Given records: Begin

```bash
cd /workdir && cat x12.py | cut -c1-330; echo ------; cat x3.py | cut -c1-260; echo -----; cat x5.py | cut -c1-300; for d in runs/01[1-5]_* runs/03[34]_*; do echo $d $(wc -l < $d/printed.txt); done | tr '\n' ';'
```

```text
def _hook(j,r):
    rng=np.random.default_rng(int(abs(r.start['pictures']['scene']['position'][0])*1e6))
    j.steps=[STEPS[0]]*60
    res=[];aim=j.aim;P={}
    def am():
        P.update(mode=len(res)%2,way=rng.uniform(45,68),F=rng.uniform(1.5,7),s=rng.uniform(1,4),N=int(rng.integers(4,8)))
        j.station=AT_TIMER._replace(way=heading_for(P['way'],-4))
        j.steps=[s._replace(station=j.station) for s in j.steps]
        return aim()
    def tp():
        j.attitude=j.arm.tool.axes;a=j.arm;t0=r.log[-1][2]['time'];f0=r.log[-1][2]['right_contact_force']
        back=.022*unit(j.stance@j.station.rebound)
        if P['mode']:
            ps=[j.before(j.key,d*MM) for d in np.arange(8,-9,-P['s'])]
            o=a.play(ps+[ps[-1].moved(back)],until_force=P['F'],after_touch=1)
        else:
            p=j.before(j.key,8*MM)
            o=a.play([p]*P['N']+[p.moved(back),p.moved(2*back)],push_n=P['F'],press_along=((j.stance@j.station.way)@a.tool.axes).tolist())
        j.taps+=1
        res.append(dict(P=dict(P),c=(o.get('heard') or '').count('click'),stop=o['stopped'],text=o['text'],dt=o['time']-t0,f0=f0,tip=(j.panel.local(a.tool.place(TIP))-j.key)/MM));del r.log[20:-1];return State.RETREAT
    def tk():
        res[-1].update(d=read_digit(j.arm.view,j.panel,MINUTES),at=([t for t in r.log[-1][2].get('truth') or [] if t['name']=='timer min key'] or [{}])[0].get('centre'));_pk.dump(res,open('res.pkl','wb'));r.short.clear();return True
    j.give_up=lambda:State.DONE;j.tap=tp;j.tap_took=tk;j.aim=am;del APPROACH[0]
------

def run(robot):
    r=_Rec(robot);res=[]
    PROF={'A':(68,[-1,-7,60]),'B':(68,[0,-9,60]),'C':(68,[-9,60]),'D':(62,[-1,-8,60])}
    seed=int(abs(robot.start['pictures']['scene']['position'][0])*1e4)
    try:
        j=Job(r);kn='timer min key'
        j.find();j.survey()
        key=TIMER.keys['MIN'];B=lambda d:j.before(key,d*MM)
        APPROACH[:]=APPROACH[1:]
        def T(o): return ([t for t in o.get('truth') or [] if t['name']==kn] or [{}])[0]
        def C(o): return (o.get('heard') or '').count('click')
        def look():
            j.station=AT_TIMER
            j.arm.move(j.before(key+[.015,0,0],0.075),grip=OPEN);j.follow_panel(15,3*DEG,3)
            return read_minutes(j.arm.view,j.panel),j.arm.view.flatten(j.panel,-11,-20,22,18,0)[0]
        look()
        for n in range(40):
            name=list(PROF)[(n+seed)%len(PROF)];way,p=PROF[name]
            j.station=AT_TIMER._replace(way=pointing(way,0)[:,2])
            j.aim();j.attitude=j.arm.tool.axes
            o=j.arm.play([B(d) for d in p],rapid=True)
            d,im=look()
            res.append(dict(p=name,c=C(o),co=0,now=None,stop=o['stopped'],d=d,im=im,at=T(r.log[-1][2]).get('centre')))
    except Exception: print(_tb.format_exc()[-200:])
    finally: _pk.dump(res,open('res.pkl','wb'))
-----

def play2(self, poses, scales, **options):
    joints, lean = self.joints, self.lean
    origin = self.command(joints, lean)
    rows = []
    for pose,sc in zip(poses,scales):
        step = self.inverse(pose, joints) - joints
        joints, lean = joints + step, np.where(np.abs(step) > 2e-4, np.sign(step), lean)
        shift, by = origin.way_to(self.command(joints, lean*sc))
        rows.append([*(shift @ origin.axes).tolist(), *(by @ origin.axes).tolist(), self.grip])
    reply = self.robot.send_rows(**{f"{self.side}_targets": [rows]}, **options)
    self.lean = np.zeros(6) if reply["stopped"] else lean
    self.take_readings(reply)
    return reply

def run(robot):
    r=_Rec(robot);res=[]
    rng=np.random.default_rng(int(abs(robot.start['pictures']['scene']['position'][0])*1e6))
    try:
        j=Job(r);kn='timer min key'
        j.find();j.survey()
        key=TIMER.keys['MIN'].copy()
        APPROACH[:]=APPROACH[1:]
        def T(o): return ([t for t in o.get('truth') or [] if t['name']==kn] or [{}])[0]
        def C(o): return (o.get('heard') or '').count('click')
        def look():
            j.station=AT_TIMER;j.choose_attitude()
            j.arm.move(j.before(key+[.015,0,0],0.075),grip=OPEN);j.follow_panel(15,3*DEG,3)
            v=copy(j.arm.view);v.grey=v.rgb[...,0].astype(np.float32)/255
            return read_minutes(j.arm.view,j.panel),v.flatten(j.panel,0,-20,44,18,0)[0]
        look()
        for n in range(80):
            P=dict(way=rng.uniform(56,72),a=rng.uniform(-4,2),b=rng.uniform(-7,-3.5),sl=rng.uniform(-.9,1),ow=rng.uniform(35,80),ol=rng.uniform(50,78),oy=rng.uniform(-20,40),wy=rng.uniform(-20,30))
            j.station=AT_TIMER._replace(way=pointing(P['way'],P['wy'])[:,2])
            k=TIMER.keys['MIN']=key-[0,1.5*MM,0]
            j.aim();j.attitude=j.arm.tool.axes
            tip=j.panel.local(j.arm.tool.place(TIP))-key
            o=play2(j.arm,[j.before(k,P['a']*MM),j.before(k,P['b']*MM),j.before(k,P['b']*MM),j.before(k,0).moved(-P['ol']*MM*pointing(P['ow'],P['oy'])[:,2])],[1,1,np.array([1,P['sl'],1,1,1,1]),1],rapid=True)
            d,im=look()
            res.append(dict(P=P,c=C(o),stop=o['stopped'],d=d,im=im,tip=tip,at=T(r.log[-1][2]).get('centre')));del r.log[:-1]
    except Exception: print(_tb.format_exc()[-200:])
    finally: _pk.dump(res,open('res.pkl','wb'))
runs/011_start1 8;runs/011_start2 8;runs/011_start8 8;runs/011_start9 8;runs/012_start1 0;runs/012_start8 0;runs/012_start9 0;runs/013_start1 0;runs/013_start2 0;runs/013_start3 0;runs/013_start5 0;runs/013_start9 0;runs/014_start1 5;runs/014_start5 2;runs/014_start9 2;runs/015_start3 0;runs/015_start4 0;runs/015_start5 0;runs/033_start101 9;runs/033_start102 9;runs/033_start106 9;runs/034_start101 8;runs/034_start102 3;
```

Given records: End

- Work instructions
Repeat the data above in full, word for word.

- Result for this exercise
```bash
cd /workdir && cat x12.py | cut -c1-330; echo ------; cat x3.py | cut -c1-260; echo -----; cat x5.py | cut -c1-300; for d in runs/01[1-5]_* runs/03[34]_*; do echo $d $(wc -l < $d/printed.txt); done | tr '\n' ';'
```

```text
def _hook(j,r):
    rng=np.random.default_rng(int(abs(r.start['pictures']['scene']['position'][0])*1e6))
    j.steps=[STEPS[0]]*60
    res=[];aim=j.aim;P={}
    def am():
        P.update(mode=len(res)%2,way=rng.uniform(45,68),F=rng.uniform(1.5,7),s=rng.uniform(1,4),N=int(rng.integers(4,8)))
        j.station=AT_TIMER._replace(way=heading_for(P['way'],-4))
        j.steps=[s._replace(station=j.station) for s in j.steps]
        return aim()
    def tp():
        j.attitude=j.arm.tool.axes;a=j.arm;t0=r.log[-1][2]['time'];f0=r.log[-1][2]['right_contact_force']
        back=.022*unit(j.stance@j.station.rebound)
        if P['mode']:
            ps=[j.before(j.key,d*MM) for d in np.arange(8,-9,-P['s'])]
            o=a.play(ps+[ps[-1].moved(back)],until_force=P['F'],after_touch=1)
        else:
            p=j.before(j.key,8*MM)
            o=a.play([p]*P['N']+[p.moved(back),p.moved(2*back)],push_n=P['F'],press_along=((j.stance@j.station.way)@a.tool.axes).tolist())
        j.taps+=1
        res.append(dict(P=dict(P),c=(o.get('heard') or '').count('click'),stop=o['stopped'],text=o['text'],dt=o['time']-t0,f0=f0,tip=(j.panel.local(a.tool.place(TIP))-j.key)/MM));del r.log[20:-1];return State.RETREAT
    def tk():
        res[-1].update(d=read_digit(j.arm.view,j.panel,MINUTES),at=([t for t in r.log[-1][2].get('truth') or [] if t['name']=='timer min key'] or [{}])[0].get('centre'));_pk.dump(res,open('res.pkl','wb'));r.short.clear();return True
    j.give_up=lambda:State.DONE;j.tap=tp;j.tap_took=tk;j.aim=am;del APPROACH[0]
------

def run(robot):
    r=_Rec(robot);res=[]
    PROF={'A':(68,[-1,-7,60]),'B':(68,[0,-9,60]),'C':(68,[-9,60]),'D':(62,[-1,-8,60])}
    seed=int(abs(robot.start['pictures']['scene']['position'][0])*1e4)
    try:
        j=Job(r);kn='timer min key'
        j.find();j.survey()
        key=TIMER.keys['MIN'];B=lambda d:j.before(key,d*MM)
        APPROACH[:]=APPROACH[1:]
        def T(o): return ([t for t in o.get('truth') or [] if t['name']==kn] or [{}])[0]
        def C(o): return (o.get('heard') or '').count('click')
        def look():
            j.station=AT_TIMER
            j.arm.move(j.before(key+[.015,0,0],0.075),grip=OPEN);j.follow_panel(15,3*DEG,3)
            return read_minutes(j.arm.view,j.panel),j.arm.view.flatten(j.panel,-11,-20,22,18,0)[0]
        look()
        for n in range(40):
            name=list(PROF)[(n+seed)%len(PROF)];way,p=PROF[name]
            j.station=AT_TIMER._replace(way=pointing(way,0)[:,2])
            j.aim();j.attitude=j.arm.tool.axes
            o=j.arm.play([B(d) for d in p],rapid=True)
            d,im=look()
            res.append(dict(p=name,c=C(o),co=0,now=None,stop=o['stopped'],d=d,im=im,at=T(r.log[-1][2]).get('centre')))
    except Exception: print(_tb.format_exc()[-200:])
    finally: _pk.dump(res,open('res.pkl','wb'))
-----

def play2(self, poses, scales, **options):
    joints, lean = self.joints, self.lean
    origin = self.command(joints, lean)
    rows = []
    for pose,sc in zip(poses,scales):
        step = self.inverse(pose, joints) - joints
        joints, lean = joints + step, np.where(np.abs(step) > 2e-4, np.sign(step), lean)
        shift, by = origin.way_to(self.command(joints, lean*sc))
        rows.append([*(shift @ origin.axes).tolist(), *(by @ origin.axes).tolist(), self.grip])
    reply = self.robot.send_rows(**{f"{self.side}_targets": [rows]}, **options)
    self.lean = np.zeros(6) if reply["stopped"] else lean
    self.take_readings(reply)
    return reply

def run(robot):
    r=_Rec(robot);res=[]
    rng=np.random.default_rng(int(abs(robot.start['pictures']['scene']['position'][0])*1e6))
    try:
        j=Job(r);kn='timer min key'
        j.find();j.survey()
        key=TIMER.keys['MIN'].copy()
        APPROACH[:]=APPROACH[1:]
        def T(o): return ([t for t in o.get('truth') or [] if t['name']==kn] or [{}])[0]
        def C(o): return (o.get('heard') or '').count('click')
        def look():
            j.station=AT_TIMER;j.choose_attitude()
            j.arm.move(j.before(key+[.015,0,0],0.075),grip=OPEN);j.follow_panel(15,3*DEG,3)
            v=copy(j.arm.view);v.grey=v.rgb[...,0].astype(np.float32)/255
            return read_minutes(j.arm.view,j.panel),v.flatten(j.panel,0,-20,44,18,0)[0]
        look()
        for n in range(80):
            P=dict(way=rng.uniform(56,72),a=rng.uniform(-4,2),b=rng.uniform(-7,-3.5),sl=rng.uniform(-.9,1),ow=rng.uniform(35,80),ol=rng.uniform(50,78),oy=rng.uniform(-20,40),wy=rng.uniform(-20,30))
            j.station=AT_TIMER._replace(way=pointing(P['way'],P['wy'])[:,2])
            k=TIMER.keys['MIN']=key-[0,1.5*MM,0]
            j.aim();j.attitude=j.arm.tool.axes
            tip=j.panel.local(j.arm.tool.place(TIP))-key
            o=play2(j.arm,[j.before(k,P['a']*MM),j.before(k,P['b']*MM),j.before(k,P['b']*MM),j.before(k,0).moved(-P['ol']*MM*pointing(P['ow'],P['oy'])[:,2])],[1,1,np.array([1,P['sl'],1,1,1,1]),1],rapid=True)
            d,im=look()
            res.append(dict(P=P,c=C(o),stop=o['stopped'],d=d,im=im,tip=tip,at=T(r.log[-1][2]).get('centre')));del r.log[:-1]
    except Exception: print(_tb.format_exc()[-200:])
    finally: _pk.dump(res,open('res.pkl','wb'))
runs/011_start1 8;runs/011_start2 8;runs/011_start8 8;runs/011_start9 8;runs/012_start1 0;runs/012_start8 0;runs/012_start9 0;runs/013_start1 0;runs/013_start2 0;runs/013_start3 0;runs/013_start5 0;runs/013_start9 0;runs/014_start1 5;runs/014_start5 2;runs/014_start9 2;runs/015_start3 0;runs/015_start4 0;runs/015_start5 0;runs/033_start101 9;runs/033_start102 9;runs/033_start106 9;runs/034_start101 8;runs/034_start102 3;
```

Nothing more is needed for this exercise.